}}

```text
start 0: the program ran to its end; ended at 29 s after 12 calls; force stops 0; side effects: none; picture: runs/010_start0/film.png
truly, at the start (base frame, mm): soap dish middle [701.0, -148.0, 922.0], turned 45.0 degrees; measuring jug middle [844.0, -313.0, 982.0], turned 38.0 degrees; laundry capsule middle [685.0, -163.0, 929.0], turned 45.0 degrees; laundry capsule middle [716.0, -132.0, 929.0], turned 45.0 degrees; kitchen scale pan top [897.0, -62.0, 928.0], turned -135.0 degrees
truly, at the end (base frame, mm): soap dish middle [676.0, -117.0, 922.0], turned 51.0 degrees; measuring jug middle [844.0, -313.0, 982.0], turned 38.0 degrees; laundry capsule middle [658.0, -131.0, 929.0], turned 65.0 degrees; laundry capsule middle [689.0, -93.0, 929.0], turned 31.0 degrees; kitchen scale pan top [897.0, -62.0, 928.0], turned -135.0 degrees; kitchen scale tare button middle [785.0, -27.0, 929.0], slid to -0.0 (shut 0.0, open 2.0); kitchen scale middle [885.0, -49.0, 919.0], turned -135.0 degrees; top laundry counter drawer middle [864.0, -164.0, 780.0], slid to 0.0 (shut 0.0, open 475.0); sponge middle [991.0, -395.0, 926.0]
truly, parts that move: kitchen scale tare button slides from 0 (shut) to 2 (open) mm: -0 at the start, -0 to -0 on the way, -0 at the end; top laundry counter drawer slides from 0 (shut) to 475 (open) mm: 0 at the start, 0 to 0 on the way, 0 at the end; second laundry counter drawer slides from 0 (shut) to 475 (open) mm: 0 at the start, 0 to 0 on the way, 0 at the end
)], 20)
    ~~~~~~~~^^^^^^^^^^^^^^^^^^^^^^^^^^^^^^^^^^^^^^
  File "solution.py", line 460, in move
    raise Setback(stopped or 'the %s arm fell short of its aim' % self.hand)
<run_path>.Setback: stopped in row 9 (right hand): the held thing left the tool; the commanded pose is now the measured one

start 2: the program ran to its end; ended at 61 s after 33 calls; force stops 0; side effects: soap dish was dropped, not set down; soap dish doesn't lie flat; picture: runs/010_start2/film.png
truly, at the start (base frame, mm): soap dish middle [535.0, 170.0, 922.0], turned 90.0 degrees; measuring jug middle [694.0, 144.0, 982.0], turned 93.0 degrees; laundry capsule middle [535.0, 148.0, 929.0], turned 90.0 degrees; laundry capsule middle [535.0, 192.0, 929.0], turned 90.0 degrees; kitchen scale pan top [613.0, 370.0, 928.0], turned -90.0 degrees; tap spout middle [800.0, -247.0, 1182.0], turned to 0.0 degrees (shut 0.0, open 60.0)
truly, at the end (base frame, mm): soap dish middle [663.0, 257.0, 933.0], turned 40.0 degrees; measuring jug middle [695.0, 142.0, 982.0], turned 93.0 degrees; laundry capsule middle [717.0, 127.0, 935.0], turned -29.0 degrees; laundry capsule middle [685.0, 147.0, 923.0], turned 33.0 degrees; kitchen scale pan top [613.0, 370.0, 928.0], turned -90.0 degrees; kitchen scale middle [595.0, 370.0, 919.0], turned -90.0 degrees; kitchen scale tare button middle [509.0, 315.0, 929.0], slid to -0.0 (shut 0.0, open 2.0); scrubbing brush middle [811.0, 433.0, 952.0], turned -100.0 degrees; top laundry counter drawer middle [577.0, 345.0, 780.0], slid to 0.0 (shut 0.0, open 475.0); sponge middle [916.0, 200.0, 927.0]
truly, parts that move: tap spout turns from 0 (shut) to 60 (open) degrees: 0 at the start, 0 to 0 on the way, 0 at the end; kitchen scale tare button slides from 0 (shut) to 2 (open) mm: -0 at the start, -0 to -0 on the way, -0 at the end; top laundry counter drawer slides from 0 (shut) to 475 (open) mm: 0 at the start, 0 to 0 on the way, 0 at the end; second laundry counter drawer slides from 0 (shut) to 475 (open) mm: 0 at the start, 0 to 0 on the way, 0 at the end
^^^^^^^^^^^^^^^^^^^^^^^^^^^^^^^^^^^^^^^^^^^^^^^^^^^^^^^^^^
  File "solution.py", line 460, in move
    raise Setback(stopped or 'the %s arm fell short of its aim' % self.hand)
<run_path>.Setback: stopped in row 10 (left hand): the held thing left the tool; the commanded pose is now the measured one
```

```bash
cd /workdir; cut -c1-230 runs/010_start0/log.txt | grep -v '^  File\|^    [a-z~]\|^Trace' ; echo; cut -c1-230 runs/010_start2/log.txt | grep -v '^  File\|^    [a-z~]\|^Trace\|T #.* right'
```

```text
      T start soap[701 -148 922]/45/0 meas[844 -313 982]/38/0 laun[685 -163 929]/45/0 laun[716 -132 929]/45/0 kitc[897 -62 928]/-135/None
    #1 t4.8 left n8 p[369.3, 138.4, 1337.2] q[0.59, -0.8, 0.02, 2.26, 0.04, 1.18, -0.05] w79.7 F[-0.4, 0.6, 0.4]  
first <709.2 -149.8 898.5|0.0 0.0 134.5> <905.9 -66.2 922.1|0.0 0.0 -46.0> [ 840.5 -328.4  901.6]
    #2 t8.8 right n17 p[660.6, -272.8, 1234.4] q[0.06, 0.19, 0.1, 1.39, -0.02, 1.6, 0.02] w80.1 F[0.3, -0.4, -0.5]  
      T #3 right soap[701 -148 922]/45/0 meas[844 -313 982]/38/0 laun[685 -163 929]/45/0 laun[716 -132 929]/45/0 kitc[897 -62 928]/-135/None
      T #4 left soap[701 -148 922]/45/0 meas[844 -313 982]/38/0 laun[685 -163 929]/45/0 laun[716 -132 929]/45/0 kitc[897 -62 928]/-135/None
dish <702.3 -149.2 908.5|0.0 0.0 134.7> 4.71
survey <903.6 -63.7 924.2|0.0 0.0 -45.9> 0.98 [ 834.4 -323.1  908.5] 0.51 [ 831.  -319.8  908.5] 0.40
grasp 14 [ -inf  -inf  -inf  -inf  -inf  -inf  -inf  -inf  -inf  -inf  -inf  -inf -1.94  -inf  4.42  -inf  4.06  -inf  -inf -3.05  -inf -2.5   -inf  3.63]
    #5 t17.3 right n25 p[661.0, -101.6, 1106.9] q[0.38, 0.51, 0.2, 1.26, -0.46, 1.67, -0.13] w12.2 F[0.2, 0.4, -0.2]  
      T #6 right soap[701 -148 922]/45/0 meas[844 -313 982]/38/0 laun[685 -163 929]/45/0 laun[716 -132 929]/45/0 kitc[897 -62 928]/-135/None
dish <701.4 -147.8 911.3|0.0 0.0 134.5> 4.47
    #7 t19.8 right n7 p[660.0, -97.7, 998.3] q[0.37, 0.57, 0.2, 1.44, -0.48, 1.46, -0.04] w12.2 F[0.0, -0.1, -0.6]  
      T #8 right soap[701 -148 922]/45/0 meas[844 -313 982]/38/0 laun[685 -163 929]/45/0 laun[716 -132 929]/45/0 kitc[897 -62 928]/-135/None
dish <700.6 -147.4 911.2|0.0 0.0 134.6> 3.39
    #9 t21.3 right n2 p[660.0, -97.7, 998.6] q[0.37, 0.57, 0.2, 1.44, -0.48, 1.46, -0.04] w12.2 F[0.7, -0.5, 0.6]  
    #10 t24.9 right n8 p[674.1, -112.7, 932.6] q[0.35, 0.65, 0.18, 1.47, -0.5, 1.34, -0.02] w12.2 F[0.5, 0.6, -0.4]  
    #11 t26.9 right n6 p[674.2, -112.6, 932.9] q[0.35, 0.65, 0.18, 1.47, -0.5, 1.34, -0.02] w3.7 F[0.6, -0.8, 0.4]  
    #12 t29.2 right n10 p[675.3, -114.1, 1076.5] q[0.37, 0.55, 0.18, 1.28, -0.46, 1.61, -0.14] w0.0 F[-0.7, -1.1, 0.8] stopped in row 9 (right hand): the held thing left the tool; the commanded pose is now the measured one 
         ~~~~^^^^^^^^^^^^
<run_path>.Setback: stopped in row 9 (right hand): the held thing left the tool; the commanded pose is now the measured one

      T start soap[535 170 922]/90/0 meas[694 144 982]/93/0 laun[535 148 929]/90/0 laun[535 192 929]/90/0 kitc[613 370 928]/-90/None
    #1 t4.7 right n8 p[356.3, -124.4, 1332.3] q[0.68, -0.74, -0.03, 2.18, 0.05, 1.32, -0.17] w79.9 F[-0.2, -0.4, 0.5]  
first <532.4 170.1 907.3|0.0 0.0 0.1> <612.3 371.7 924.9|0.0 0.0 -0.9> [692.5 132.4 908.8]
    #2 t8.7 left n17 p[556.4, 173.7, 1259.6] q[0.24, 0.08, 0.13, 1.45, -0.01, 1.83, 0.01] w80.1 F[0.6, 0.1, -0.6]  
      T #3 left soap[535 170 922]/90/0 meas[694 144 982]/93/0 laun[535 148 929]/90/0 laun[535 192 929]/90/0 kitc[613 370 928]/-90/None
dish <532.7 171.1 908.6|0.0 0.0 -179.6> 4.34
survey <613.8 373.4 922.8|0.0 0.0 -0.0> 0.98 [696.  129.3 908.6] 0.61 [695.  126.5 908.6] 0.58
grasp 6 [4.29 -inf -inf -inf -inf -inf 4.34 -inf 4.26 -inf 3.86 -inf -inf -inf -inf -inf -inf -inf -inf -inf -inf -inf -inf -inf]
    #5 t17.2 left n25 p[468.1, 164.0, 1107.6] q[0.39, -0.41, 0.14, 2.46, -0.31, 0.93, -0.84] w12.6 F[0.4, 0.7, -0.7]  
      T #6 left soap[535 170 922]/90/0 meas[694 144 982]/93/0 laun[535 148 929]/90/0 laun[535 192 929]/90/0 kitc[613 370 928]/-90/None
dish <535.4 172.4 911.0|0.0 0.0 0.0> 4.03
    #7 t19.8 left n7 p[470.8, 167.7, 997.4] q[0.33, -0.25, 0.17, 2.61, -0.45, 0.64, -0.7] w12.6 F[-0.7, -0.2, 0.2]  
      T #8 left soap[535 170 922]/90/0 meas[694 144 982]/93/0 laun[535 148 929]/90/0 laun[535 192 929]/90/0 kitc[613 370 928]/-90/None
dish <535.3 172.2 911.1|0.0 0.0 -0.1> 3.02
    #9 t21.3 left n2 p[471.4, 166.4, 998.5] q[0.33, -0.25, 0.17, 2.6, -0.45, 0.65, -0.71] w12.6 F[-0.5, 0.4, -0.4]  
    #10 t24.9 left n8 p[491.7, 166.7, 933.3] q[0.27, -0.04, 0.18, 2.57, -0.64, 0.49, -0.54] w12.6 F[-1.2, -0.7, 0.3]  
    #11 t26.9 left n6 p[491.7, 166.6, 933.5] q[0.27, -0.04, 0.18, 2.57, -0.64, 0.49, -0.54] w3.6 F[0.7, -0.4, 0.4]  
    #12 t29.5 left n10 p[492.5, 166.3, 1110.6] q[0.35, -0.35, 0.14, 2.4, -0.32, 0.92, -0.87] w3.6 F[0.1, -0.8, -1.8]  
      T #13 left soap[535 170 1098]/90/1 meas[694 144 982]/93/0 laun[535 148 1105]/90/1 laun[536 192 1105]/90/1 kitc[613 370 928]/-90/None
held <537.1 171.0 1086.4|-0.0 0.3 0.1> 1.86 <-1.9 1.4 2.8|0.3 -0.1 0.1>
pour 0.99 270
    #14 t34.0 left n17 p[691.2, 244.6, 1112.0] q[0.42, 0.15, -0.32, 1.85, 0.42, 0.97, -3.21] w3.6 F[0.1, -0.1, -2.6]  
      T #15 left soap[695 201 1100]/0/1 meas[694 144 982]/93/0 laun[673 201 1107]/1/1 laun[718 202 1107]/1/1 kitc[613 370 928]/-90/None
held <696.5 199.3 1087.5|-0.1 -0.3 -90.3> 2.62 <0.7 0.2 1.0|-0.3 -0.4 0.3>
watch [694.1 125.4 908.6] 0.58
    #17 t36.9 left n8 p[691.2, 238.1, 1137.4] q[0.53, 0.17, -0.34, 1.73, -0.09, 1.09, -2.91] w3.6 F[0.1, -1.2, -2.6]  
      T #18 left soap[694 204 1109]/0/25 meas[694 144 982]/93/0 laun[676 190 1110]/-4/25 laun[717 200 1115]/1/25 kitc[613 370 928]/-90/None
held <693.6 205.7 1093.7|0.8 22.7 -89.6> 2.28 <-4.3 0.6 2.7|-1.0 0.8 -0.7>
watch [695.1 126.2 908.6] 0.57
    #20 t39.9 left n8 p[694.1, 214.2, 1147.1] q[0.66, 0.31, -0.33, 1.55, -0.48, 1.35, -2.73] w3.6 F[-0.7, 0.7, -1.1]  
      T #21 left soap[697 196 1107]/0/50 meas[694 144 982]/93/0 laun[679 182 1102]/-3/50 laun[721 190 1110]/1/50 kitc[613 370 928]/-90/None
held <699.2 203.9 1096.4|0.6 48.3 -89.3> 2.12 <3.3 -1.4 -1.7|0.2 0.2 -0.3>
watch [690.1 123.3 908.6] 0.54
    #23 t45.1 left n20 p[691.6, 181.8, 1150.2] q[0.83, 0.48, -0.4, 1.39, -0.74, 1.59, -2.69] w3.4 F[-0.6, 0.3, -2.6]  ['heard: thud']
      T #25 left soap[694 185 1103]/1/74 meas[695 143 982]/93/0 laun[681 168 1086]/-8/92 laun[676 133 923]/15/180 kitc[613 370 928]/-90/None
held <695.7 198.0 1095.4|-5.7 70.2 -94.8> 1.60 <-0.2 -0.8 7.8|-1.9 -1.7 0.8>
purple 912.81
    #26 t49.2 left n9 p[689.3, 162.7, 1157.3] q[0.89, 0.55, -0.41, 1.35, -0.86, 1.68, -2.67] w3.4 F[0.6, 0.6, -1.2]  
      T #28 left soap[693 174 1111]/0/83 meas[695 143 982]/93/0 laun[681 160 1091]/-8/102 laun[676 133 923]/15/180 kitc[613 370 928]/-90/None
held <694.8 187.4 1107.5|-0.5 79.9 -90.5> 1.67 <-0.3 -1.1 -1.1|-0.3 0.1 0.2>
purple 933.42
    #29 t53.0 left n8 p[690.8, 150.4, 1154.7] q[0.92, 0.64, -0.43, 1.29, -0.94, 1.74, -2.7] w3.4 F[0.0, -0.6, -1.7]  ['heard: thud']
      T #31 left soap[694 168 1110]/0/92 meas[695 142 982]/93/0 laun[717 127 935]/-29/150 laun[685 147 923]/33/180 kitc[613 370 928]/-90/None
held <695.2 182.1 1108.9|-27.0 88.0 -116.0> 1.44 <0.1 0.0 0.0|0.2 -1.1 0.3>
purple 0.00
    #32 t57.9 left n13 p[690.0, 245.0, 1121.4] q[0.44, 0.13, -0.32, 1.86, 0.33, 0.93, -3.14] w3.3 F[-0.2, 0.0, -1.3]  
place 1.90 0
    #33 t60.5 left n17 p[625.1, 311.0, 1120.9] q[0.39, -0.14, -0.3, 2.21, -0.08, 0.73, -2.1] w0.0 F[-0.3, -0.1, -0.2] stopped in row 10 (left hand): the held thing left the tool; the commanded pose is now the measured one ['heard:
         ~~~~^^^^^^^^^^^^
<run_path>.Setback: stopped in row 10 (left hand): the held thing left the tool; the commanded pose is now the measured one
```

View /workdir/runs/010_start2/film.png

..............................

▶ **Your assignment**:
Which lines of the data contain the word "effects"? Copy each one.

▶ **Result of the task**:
start 0: the program ran to its end; ended at 29 s after 12 calls; force stops 0; side effects: none; picture: runs/010_start0/film.png
start 2: the program ran to its end; ended at 61 s after 33 calls; force stops 0; side effects: soap dish was dropped, not set down; soap dish doesn't lie flat; picture: runs/010_start2/film.png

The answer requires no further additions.